Read: John 11:1-45
Jesus wept.
I will pass over some puzzling features of this text to note that when Jesus – who had delayed by two days his journey to Lazarus’ side – eventually got to the home of Mary and Martha, Lazarus had been in the tomb for four days, and the mourners were keening and wailing. Jesus wept.
Yes, Martha had run out to meet Jesus before he arrived on the scene, and Martha had heard Jesus say “your brother will rise again.” Even with this hope for Lazarus in his heart, a hope he shared with Martha, Jesus wept.
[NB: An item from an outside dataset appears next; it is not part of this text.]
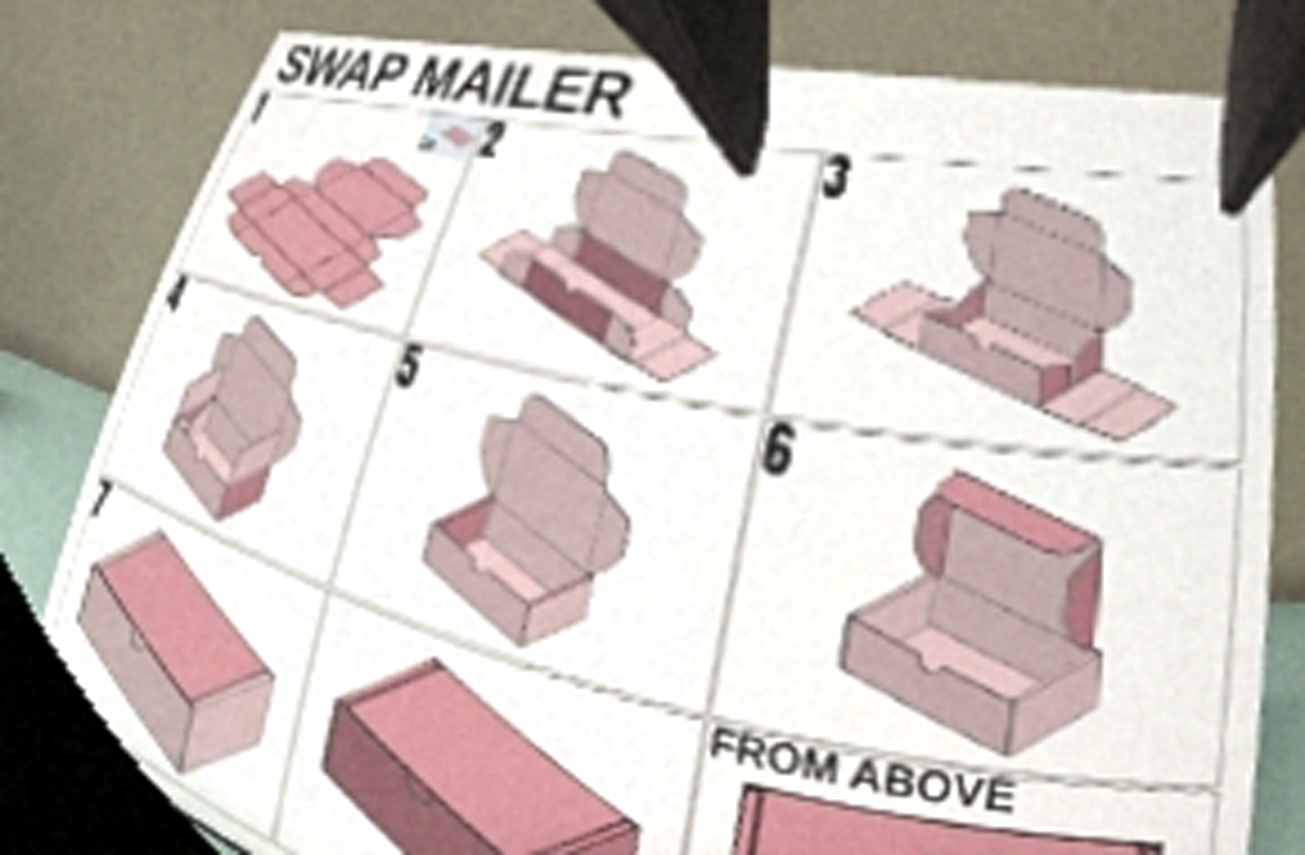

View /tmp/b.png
The Book of Common Prayer contains a “note” on the burial liturgy which acknowledges that the rites for burial are Easter rites and are thus characterized by joy. “This joy, however, does not make human grief unchristian,” the note continues. “The very love we have for each other in Christ brings deep sorrow when we are parted by death, because Jesus wept at the grave of his friend.”
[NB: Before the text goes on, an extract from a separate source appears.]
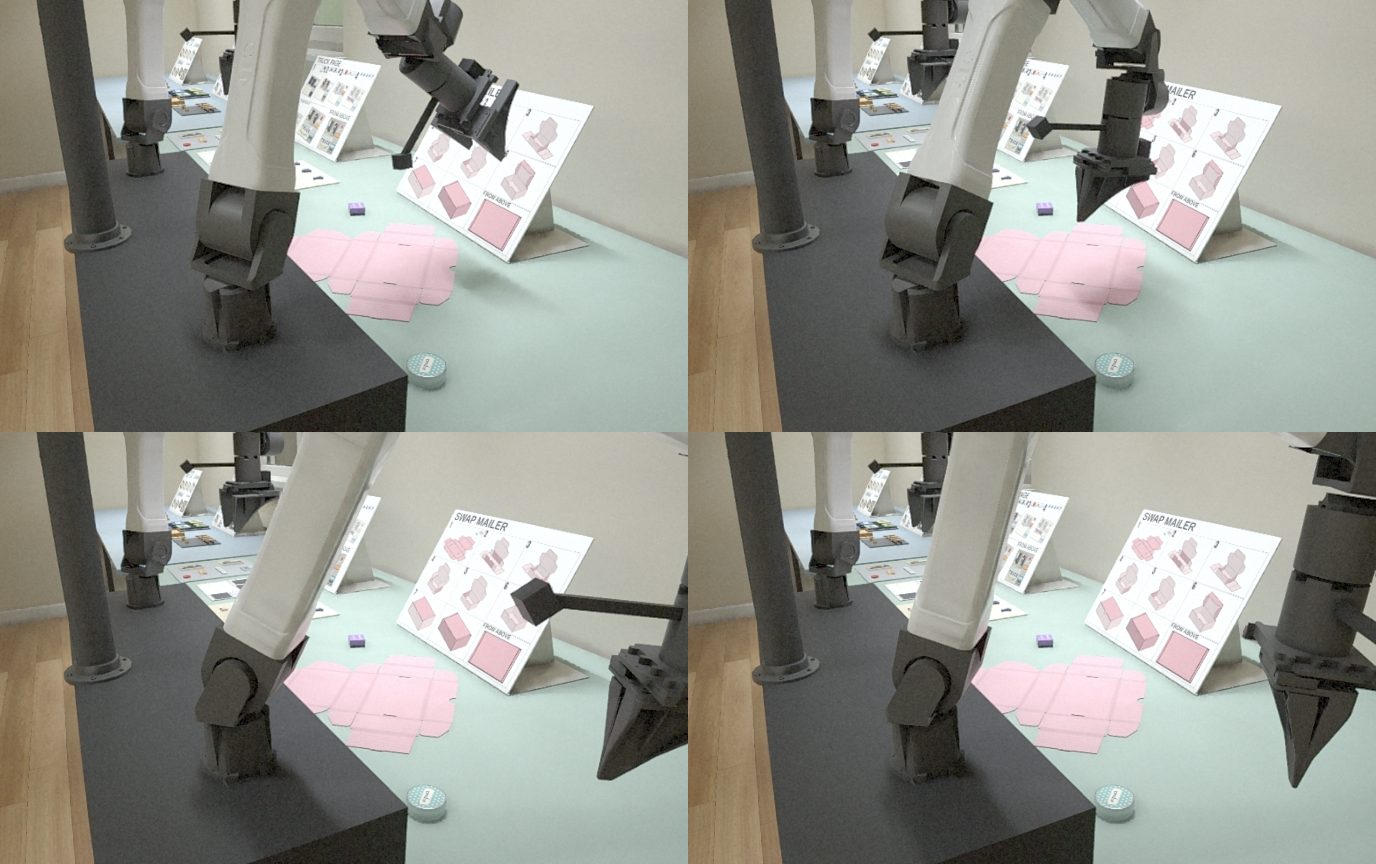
So, as the Letter to the Romans counsels, “rejoice with those who rejoice, weep with those who weep.” So we are to let ourselves cry. Let others cry. Share grief, without uttering platitudes to one another.
And in our hearts, we nurture the hope expressed in one of the prayers of the burial liturgy in which we pray for
“faith to see in death the gate of eternal life, so that in quiet confidence we may continue our course on earth, until, by our call, we are reunited with those who have gone before.”
O God, inspire in me the quiet confidence that trusts you even in the face of death, and so establish me in that confidence that I will be free to weep over my losses and the losses of others. Make me a member in truth of Christ’s community of compassion. Amen.